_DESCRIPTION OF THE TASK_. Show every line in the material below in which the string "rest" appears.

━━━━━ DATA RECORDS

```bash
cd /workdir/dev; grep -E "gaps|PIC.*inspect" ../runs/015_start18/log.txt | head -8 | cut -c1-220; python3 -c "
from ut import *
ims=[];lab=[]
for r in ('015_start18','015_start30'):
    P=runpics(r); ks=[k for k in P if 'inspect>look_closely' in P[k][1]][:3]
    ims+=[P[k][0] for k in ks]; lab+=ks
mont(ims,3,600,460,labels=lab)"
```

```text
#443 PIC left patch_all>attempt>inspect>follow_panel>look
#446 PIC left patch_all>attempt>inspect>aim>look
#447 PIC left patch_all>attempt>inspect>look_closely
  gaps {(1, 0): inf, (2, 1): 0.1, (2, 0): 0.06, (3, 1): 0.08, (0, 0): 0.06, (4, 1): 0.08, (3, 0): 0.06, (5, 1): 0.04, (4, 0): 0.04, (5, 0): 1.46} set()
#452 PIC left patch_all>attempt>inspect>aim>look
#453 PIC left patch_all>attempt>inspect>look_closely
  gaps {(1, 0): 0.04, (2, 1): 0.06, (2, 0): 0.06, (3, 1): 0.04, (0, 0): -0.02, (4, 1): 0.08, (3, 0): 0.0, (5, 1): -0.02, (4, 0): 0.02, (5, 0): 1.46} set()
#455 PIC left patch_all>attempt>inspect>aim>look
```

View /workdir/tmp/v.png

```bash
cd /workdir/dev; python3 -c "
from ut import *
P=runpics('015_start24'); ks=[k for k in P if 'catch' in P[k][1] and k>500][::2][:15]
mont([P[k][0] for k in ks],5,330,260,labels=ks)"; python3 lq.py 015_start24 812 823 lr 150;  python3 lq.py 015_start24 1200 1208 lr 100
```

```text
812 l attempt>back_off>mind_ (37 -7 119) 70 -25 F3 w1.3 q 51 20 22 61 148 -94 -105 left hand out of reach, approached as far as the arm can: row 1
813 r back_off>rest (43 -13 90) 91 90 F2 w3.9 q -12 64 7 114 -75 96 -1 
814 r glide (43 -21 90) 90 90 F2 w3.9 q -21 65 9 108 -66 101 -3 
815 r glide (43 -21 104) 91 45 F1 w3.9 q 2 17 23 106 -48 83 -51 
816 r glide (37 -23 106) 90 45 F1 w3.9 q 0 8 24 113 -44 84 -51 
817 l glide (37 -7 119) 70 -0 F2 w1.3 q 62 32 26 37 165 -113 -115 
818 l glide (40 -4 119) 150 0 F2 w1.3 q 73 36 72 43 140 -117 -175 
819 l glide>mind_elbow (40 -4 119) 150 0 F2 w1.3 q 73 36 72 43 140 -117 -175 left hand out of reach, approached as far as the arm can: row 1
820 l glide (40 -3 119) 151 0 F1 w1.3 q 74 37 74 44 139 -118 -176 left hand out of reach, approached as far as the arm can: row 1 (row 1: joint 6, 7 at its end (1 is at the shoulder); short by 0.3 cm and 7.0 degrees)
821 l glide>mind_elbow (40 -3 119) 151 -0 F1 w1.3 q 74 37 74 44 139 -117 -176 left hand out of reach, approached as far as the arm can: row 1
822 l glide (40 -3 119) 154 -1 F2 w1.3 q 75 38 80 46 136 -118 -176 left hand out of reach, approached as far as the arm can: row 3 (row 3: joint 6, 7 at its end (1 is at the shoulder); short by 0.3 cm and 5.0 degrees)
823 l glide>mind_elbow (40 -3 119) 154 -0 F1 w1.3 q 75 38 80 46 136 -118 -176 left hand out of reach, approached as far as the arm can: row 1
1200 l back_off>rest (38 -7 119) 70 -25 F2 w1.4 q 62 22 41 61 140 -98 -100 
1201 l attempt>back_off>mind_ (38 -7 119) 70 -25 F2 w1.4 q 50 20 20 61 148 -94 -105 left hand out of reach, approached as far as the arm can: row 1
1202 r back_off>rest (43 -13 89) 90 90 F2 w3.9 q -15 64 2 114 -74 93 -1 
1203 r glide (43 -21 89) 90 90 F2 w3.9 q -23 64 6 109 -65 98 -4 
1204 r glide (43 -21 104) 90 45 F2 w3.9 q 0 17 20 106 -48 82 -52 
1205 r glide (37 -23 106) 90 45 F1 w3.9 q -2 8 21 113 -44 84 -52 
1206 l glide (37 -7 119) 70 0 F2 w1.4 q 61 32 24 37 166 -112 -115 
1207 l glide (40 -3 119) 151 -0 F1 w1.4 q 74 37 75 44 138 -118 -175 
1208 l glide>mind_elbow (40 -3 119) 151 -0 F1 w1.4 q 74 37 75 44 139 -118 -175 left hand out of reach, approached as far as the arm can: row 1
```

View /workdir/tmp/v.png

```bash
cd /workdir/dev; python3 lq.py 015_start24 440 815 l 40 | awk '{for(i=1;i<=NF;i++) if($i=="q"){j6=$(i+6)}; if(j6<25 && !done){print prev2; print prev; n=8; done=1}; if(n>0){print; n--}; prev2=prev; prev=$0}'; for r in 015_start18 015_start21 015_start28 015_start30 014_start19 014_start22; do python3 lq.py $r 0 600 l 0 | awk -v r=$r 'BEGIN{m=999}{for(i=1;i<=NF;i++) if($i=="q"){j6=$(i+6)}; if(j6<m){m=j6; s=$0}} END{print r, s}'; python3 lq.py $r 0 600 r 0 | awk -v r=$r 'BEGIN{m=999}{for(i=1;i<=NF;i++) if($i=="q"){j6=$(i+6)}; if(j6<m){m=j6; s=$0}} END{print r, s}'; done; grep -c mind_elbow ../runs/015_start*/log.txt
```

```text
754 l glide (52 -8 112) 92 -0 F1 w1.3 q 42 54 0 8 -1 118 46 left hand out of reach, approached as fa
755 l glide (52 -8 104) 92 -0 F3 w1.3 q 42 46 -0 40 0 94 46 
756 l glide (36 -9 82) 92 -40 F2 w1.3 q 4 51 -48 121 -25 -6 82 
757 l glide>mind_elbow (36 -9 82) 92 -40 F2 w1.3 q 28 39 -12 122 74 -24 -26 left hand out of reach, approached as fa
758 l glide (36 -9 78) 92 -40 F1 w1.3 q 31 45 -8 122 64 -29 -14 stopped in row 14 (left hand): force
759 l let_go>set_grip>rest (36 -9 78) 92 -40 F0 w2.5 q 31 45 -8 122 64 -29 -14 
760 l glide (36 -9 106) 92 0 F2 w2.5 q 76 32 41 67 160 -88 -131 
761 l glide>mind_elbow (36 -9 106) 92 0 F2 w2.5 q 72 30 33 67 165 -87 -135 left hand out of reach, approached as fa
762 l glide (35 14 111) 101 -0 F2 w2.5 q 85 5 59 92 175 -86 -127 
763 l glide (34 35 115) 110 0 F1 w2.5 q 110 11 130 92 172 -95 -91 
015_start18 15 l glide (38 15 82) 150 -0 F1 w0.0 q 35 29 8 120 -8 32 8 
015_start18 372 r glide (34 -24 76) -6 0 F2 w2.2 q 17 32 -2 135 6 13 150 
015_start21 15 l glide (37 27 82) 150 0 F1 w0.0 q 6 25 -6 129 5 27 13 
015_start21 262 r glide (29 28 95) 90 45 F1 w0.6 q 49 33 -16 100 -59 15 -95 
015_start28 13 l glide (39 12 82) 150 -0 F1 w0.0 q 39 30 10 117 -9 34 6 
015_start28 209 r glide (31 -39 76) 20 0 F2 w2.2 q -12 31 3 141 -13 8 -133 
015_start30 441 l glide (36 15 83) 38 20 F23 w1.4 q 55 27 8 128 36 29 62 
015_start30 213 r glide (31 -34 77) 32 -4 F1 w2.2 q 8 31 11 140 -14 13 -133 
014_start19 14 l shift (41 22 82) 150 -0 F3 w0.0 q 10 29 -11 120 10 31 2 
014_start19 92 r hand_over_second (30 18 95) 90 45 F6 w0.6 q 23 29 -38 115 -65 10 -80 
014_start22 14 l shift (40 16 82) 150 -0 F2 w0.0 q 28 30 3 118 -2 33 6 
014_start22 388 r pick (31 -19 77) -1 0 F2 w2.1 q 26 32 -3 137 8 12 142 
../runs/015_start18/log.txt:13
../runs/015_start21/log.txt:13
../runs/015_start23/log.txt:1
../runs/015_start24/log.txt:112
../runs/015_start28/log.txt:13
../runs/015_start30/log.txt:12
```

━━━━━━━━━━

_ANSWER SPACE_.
813 r back_off>rest (43 -13 90) 91 90 F2 w3.9 q -12 64 7 114 -75 96 -1 
1200 l back_off>rest (38 -7 119) 70 -25 F2 w1.4 q 62 22 41 61 140 -98 -100 
1202 r back_off>rest (43 -13 89) 90 90 F2 w3.9 q -15 64 2 114 -74 93 -1 
759 l let_go>set_grip>rest (36 -9 78) 92 -40 F0 w2.5 q 31 45 -8 122 64 -29 -14 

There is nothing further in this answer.